I'm not good at actually drawing or painting anything - let alone pixel art. So I kind-of "cheated."
Making Art
Step 1: Create the triangles pattern again, this time ready for a higher resolution screen.
Step 2: Shade the triangles.
Oh.
Oh no.
So, I'm not good at this part. I've never been able to actually draw shadow or highlights myself. But I understood them in concept. Things facing the light would be brighter, things that were facing away would be darker. An idea formed in my head. What if I created photoshop adjustment channels for each direction of triangle, and adjust the darkness/lightness as a group? That way, all the ones pointing directly at the sun could be adjusted together, the ones pointed away, etc. So, I did. Here's the result.
(A note about the dithering artefacts - the Pebble displays only had a 64-color pallete. It was impressive for an e-ink display, but... limiting)
I really liked how this turned out.
It looks a lot better on the watch itself - the dithering looks much better on the small display, and there's some color differences that come from the lack of active backlight on the device.

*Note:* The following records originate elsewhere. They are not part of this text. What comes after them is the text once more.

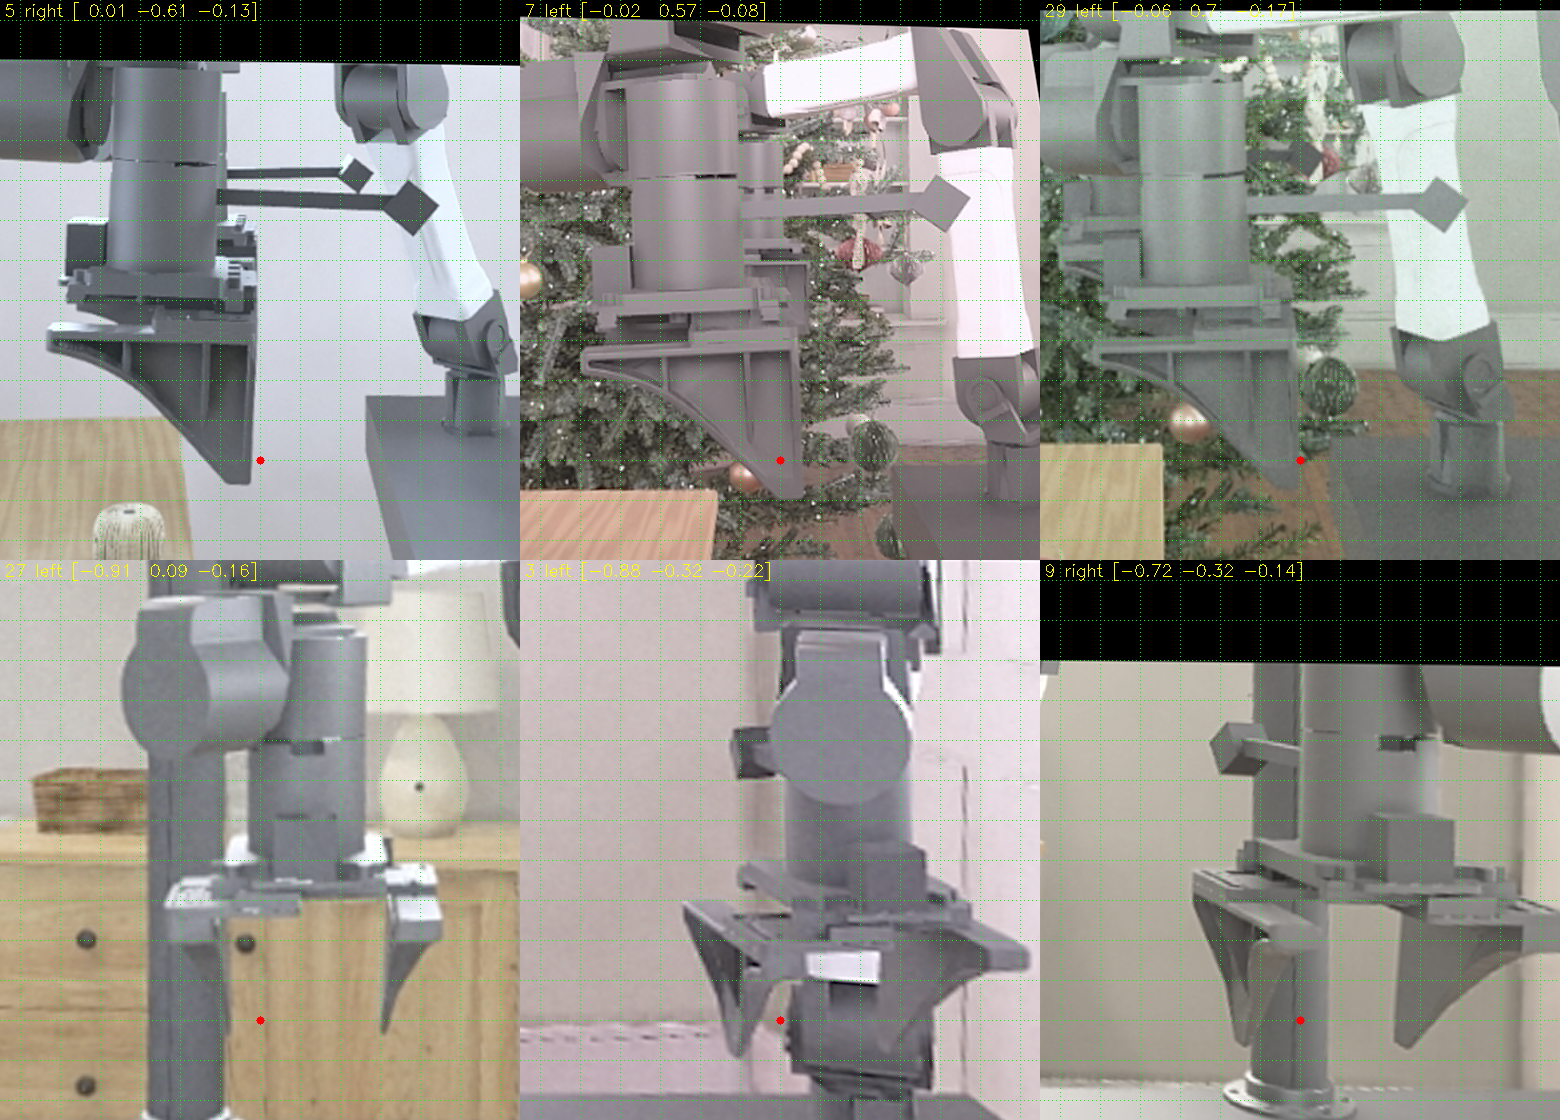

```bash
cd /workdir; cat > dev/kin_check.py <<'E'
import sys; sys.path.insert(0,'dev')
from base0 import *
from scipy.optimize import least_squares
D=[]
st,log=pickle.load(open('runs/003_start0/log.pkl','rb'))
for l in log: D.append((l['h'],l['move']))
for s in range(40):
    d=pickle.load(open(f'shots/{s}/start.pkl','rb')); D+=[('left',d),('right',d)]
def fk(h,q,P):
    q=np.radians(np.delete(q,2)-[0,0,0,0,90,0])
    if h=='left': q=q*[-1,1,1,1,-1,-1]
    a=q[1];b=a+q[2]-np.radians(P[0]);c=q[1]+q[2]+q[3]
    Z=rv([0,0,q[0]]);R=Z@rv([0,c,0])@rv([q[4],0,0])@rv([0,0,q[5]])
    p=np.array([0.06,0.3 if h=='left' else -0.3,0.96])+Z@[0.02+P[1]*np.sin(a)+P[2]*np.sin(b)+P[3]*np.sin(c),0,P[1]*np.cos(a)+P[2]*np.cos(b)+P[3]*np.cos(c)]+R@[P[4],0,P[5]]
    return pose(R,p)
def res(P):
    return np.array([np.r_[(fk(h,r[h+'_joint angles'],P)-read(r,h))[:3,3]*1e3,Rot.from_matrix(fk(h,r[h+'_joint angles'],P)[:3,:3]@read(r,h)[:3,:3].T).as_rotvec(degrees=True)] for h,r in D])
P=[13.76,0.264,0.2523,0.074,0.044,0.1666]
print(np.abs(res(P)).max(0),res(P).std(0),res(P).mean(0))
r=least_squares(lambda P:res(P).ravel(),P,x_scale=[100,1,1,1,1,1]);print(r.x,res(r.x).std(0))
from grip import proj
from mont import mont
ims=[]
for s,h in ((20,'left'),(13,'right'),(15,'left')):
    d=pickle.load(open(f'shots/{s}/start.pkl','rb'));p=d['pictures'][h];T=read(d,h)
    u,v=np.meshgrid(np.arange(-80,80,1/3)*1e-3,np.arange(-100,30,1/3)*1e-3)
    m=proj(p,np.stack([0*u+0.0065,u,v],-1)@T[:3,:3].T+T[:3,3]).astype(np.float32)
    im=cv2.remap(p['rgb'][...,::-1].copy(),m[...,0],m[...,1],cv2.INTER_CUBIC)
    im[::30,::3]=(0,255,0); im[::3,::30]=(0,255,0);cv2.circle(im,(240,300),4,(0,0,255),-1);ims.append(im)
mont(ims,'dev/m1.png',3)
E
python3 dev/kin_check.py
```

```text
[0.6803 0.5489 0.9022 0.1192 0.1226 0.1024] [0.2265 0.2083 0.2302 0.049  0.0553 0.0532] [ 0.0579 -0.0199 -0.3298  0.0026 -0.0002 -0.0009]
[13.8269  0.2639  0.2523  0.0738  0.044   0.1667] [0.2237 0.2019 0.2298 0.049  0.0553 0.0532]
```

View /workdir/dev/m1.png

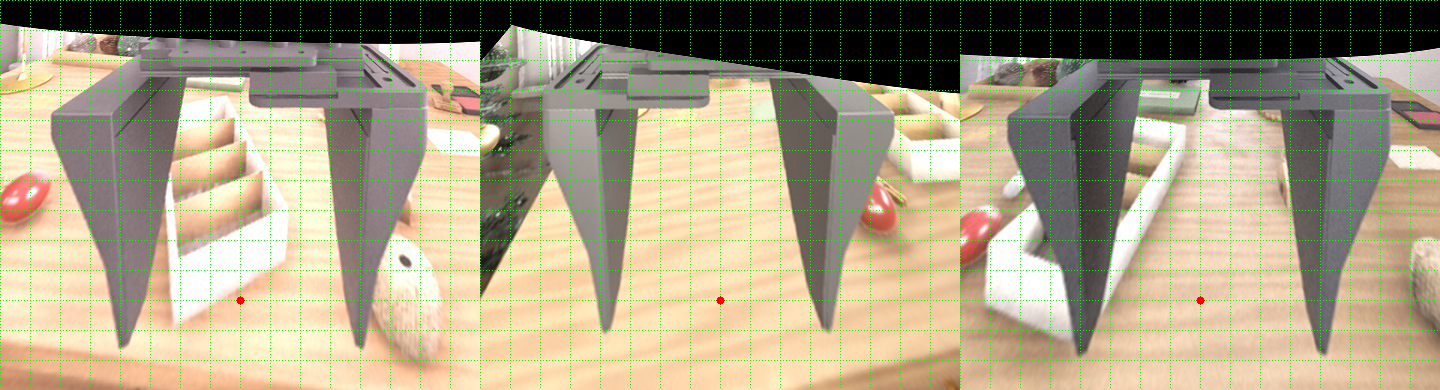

But my master stroke wasn't just to shade it like this. It was to stick that onto a separate layer on photoshop. Now I could put whatever assets I wanted underneath.
You'll note I made a bunch of images with the Epcot Iconography, too. They're now out of date, but they looked good for the time. Probably a bit messy, but they worked well. Naturally, they didn't have the SSE shading, but that was just for the Night/Day/Sunset backgrounds. Speaking of which, I set these up to be progressed through as the day did. So it would theoretically match whatever the lighting was on the actual Spaceship Earth at any given time.
Neat.
But what about the time?
Ah. That's an important part. And also probably my biggest mistake.
So, I decided to go with the "Prototype" font, used for EPCOT. That worked really well. We'd display the time on the center of the display, and even have a little monorail running beneath it, like they do in real life. You know what would be really cool, however? Rotating it to match the angle of the SSE tilt.
That was the problem.
It's easy in concept. Render the text offscreen, rotate it, then drop it back in the center of the display. Sure, it's not the most performance-friendly thing, but that's not the point. It looks pretty.
(The "50" below the text is representative of the battery level of the watch. 50%, in this case).
Isn't that classy? I love it.
Here it is on the Chalk (Pebble Time Round) platform. This also show the monorail battery indicator - the color of the monorail stripe changes with the battery voltage, going from green to red to a few different shades in between.
Rendering these screenshots again reminded me of just how badly optimized this was. I mentioned earlier that the rotation only rotated the text. Well, that would have been the smart/correct option. Instead, I decided at some point to rotate the entire image (180x180px) by whatever angle had been set by the user (default of 22 degrees). This caused the frame to take about 2.5-3 seconds to render on the watchface.
This is not good at all.
So, yeah, it is pretty, had a fun little gimmick, but was unfit for release based upon my design choices. I eventually just dropped the project, while still using it daily on my PTR. The performance impact was quite evident - while pebbles only render updates to the screen every time they're needed (for a watchface, that's typically once a minute), the amount of time this took drained so much extra battery life that it reduced the battery time for the watch to a third - from about three days on a charge to just one. Not acceptable.
Fancy Configuration!
This was the first project I did that used the newest invention in pebble configuration: Pebble Clay! This allowed you to define the entire configuration page in some simple javascript (with some nice options for configuration), and it'd generate the page on the phone itself. No more need for an external host. It worked quite well, and looked pretty nice, too
Premium Features
I wanted to make money on this, too. It had taken the longest amount of time I'd ever spent on a pebble project (up to that point), featuring lots of assets, code, and time spent on it. Luckily, there was a service gaining popularity at the time which basically allowed in-app purchases for pebble apps and watchfaces. My plan was to make all the "extra" styles of the watchface (the ones that aren't just the daytime cycle) a single $0.99 purchase. I even got that set up too, but, of course, didn't follow through thanks to the performance issues.
Ah well. It still looks really nice.